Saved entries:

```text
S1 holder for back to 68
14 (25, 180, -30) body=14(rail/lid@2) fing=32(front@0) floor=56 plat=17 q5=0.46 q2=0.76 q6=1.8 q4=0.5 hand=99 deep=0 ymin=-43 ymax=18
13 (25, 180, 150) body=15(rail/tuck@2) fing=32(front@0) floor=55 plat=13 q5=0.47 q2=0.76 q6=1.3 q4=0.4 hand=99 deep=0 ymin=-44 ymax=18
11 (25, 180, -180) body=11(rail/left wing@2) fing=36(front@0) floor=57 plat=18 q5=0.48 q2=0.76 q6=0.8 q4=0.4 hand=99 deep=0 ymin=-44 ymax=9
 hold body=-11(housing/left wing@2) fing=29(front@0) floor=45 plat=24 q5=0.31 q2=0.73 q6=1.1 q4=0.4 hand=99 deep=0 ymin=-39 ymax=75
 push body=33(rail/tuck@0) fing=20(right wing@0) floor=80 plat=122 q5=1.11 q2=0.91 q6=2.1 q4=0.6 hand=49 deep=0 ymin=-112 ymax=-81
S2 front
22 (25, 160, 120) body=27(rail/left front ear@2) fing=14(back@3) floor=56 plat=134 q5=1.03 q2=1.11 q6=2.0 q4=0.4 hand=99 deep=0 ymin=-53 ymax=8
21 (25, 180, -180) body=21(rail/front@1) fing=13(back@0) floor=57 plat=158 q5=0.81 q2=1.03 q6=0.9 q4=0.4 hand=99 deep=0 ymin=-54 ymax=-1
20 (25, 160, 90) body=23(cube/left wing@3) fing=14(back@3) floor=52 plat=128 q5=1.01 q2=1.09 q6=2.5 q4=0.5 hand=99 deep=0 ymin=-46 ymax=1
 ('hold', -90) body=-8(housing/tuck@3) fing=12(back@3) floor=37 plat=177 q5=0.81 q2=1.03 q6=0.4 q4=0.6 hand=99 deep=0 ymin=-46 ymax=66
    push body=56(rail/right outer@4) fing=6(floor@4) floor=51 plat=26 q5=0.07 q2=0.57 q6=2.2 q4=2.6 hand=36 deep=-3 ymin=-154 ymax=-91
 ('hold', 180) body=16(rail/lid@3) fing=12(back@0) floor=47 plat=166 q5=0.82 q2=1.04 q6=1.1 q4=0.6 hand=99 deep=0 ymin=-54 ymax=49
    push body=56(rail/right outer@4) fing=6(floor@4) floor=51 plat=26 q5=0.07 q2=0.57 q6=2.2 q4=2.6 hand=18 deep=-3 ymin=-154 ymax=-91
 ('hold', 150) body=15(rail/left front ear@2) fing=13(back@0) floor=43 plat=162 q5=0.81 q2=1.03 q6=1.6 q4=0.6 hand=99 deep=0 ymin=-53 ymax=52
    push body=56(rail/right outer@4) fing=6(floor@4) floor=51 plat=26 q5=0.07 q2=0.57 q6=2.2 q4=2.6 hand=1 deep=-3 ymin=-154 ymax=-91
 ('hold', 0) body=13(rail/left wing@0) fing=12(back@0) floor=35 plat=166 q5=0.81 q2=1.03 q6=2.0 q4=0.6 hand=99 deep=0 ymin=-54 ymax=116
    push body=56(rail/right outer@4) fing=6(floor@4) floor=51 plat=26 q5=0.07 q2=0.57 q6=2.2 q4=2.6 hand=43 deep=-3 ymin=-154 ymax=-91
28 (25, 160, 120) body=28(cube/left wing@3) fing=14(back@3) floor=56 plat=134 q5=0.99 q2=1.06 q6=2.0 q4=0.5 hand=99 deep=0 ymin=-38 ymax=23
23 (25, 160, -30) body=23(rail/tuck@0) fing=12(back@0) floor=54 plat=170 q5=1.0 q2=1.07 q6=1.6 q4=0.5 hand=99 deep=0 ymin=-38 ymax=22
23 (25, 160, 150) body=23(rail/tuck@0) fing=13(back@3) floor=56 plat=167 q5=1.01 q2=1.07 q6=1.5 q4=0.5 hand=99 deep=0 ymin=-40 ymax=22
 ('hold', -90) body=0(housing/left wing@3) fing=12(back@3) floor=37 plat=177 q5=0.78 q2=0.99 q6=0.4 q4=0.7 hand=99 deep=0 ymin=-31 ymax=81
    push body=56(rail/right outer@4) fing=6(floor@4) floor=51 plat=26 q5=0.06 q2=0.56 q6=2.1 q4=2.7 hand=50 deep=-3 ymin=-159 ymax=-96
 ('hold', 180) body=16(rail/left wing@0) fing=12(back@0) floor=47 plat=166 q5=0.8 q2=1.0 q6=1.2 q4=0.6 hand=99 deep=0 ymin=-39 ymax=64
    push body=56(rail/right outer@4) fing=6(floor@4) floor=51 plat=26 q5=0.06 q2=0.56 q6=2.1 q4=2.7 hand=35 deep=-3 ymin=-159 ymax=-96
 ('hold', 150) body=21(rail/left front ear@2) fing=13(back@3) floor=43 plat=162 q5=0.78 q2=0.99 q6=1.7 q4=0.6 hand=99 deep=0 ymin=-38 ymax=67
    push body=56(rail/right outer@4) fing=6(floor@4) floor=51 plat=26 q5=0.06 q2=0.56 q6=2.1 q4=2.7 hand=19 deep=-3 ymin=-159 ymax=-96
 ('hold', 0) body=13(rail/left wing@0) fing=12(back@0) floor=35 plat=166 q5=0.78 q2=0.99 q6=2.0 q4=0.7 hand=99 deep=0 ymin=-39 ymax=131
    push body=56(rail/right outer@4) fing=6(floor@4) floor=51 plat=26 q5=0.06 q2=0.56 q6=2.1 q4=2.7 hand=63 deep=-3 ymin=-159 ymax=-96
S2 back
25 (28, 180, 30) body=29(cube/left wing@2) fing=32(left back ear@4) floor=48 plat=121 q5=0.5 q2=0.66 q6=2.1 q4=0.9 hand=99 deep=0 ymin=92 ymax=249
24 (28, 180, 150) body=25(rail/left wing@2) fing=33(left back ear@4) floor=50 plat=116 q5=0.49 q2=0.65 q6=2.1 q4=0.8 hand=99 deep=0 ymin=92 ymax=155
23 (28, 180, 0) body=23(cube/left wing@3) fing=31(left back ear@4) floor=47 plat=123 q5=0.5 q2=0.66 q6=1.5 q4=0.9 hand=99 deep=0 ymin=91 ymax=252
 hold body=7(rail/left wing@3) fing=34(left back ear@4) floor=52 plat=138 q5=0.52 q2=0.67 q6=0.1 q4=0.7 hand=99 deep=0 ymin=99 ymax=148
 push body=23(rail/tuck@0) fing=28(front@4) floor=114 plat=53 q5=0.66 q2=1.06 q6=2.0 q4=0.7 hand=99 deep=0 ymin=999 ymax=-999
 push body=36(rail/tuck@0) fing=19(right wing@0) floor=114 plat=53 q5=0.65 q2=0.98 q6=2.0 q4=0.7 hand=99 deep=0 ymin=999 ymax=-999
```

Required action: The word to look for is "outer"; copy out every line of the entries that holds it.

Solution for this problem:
    push body=56(rail/right outer@4) fing=6(floor@4) floor=51 plat=26 q5=0.07 q2=0.57 q6=2.2 q4=2.6 hand=36 deep=-3 ymin=-154 ymax=-91
    push body=56(rail/right outer@4) fing=6(floor@4) floor=51 plat=26 q5=0.07 q2=0.57 q6=2.2 q4=2.6 hand=18 deep=-3 ymin=-154 ymax=-91
    push body=56(rail/right outer@4) fing=6(floor@4) floor=51 plat=26 q5=0.07 q2=0.57 q6=2.2 q4=2.6 hand=1 deep=-3 ymin=-154 ymax=-91
    push body=56(rail/right outer@4) fing=6(floor@4) floor=51 plat=26 q5=0.07 q2=0.57 q6=2.2 q4=2.6 hand=43 deep=-3 ymin=-154 ymax=-91
    push body=56(rail/right outer@4) fing=6(floor@4) floor=51 plat=26 q5=0.06 q2=0.56 q6=2.1 q4=2.7 hand=50 deep=-3 ymin=-159 ymax=-96
    push body=56(rail/right outer@4) fing=6(floor@4) floor=51 plat=26 q5=0.06 q2=0.56 q6=2.1 q4=2.7 hand=35 deep=-3 ymin=-159 ymax=-96
    push body=56(rail/right outer@4) fing=6(floor@4) floor=51 plat=26 q5=0.06 q2=0.56 q6=2.1 q4=2.7 hand=19 deep=-3 ymin=-159 ymax=-96
    push body=56(rail/right outer@4) fing=6(floor@4) floor=51 plat=26 q5=0.06 q2=0.56 q6=2.1 q4=2.7 hand=63 deep=-3 ymin=-159 ymax=-96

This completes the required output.